Before you get started, you need to make sure that you are in a qualifying industry. A list of non qualifying trades can be found on the Government website here.
Applying for EIS, SEIS and SITR
Although you can apply for EIS on your own, it is usually a good investment to pay an experienced professional to help you with your application. As your investors typically make their investment decision assuming they will get tax credit, you definitely want to make sure your application gets approved. If not, you will have to explain that there is no tax credit to be obtained.
After that you need to decide if you are seeking SEIS or EIS, or a combination of both. It’s common to raise the first £150,000 (the SEIS maximum amount) using SEIS and any further amounts using EIS.

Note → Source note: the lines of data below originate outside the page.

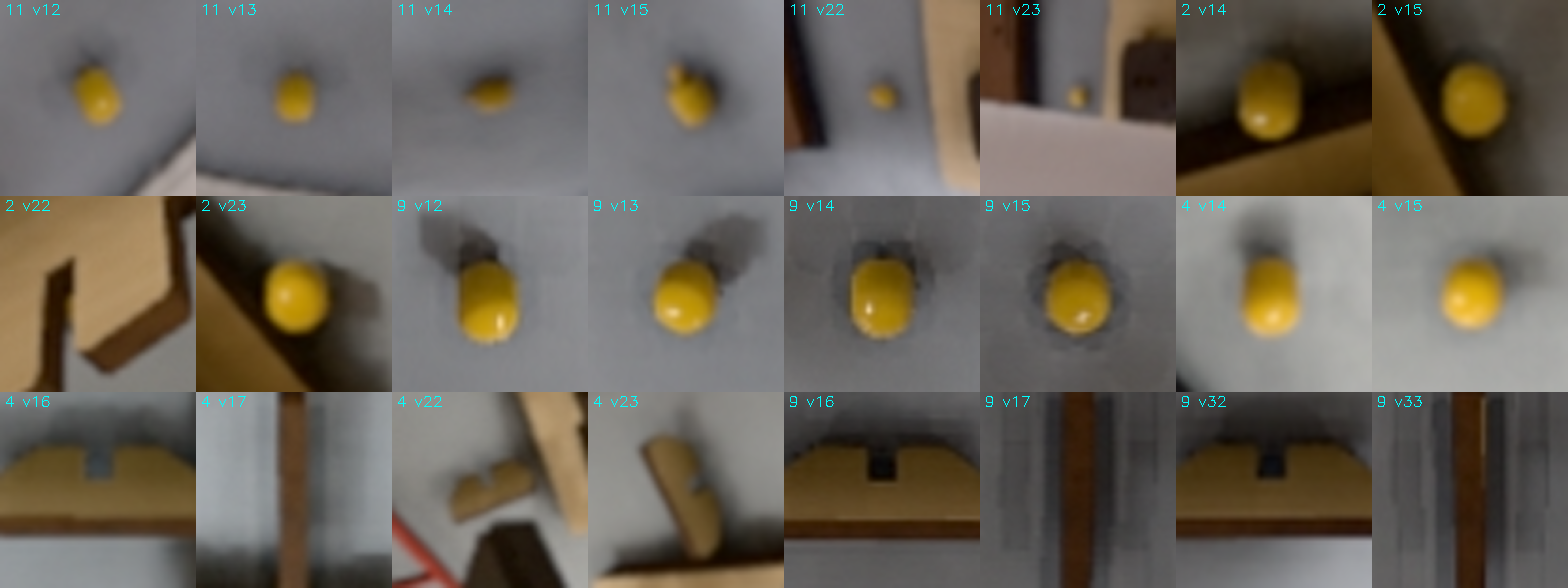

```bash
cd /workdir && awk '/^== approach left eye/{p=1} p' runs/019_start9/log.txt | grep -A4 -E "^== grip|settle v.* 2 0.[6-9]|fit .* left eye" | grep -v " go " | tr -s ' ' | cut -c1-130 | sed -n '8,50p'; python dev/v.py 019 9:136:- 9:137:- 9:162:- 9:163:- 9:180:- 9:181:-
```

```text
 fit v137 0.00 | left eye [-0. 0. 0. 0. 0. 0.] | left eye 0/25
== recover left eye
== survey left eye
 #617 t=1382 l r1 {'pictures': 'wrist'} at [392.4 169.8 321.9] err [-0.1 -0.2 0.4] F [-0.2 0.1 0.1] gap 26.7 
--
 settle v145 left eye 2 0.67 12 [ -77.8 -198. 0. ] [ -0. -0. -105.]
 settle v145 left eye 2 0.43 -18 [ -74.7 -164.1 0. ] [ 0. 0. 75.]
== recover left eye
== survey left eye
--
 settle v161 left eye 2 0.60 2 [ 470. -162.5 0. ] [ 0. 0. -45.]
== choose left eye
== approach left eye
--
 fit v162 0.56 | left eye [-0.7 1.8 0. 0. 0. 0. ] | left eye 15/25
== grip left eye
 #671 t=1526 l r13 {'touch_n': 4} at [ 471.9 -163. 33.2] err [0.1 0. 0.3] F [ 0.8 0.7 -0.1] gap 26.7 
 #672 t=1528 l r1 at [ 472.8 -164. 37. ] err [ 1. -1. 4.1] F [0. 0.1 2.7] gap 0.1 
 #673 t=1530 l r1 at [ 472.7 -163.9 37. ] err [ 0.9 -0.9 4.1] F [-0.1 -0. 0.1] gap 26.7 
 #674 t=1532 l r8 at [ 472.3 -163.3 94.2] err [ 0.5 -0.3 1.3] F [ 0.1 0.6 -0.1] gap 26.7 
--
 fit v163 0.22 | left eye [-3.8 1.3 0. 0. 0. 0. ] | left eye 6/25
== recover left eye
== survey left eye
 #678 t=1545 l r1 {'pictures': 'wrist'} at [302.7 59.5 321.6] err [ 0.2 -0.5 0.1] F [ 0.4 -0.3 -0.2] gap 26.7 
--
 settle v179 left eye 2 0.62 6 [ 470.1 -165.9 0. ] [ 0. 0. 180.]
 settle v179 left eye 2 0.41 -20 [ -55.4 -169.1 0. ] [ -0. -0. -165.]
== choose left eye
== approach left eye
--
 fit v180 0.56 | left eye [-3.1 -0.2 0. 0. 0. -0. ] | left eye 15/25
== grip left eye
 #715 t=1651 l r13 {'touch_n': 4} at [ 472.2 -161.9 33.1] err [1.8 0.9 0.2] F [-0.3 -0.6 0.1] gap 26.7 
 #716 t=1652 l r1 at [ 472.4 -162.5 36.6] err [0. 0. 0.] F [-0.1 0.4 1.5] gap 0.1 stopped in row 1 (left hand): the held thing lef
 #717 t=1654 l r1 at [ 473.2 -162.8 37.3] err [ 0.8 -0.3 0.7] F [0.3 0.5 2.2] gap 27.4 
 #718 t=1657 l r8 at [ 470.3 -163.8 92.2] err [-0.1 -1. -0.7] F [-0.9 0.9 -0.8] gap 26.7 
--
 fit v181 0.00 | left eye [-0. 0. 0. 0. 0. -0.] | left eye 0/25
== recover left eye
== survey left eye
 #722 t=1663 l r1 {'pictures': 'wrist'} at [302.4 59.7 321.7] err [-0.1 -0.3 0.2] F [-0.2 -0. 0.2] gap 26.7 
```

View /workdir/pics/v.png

Choosing how you raise capital for your business
There is no right or wrong way to raise capital. It all depends on the individual business. A service business might not need much funding at all, other than some hard work. A few sales early on, and you might have all the capital you need to get properly set up.
If you have a capital intensive business and it’s brand new, you might want to use a number of the options above. Perhaps you’re able to put some of your own money into the company. Further, you might want to give some equity away to raise additional funds. You might even have to top that up with some loans. The more capital you need to raise, the more complex the equation gets, and you’ll either need to do a lot of research independently, or seek help from a professional.
Before you start looking for funding options, or reaching out to investors or banks, make sure you make a plan. Find out exactly what you need, and go from there.